Nota de saúde: Se você ou alguém que conhece estiver a lidar com dependências ou pensamentos de automutilação, contacte o Saúde 24 (808 24 24 24) ou o SOS Voz Amiga (213 544 545). Este artigo tem carácter informativo e não substitui avaliação clínica.
Quando Assistir com Cuidado: Guia para Pais e Educadores
A classificação etária de Euphoria é +18, mas a realidade é que muitos adolescentes portugueses entre os 15 e os 17 anos já assistem à série — muitas vezes sem que os pais saibam.

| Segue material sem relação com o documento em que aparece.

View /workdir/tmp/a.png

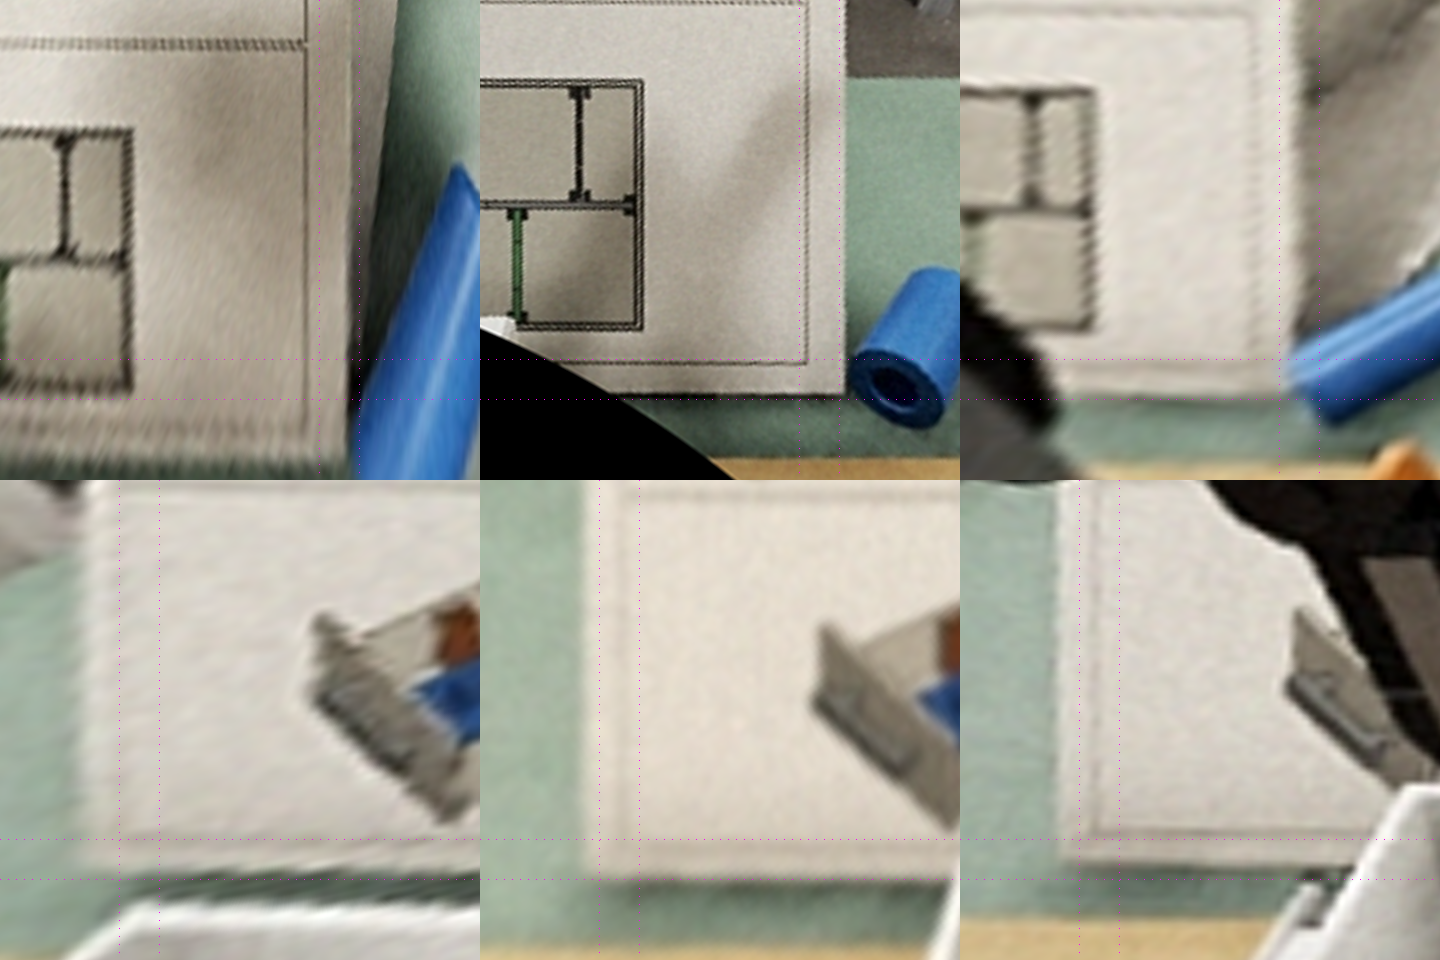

Para educadores e pais, esta terceira temporada oferece uma oportunidade pedagógica: falar abertamente sobre o que é mostrado, sem proibição pura, mas com enquadramento crítico.
Um psicólogo escolar ou familiar pode mediar estas conversas, ajudando a separar a narrativa dramática da série dos sinais reais de alarme — mudanças de comportamento, isolamento social, consumo de substâncias — que merecem atenção profissional. A GNR já demonstrou, durante a Operação Spring Break 2026, que o consumo de álcool e drogas entre jovens é uma realidade presente nas festas portuguesas, muito além da ficção televisiva.
Euphoria temporada 3 estreou a 12 de abril de 2026. Está disponível em streaming na plataforma HBO Max em Portugal.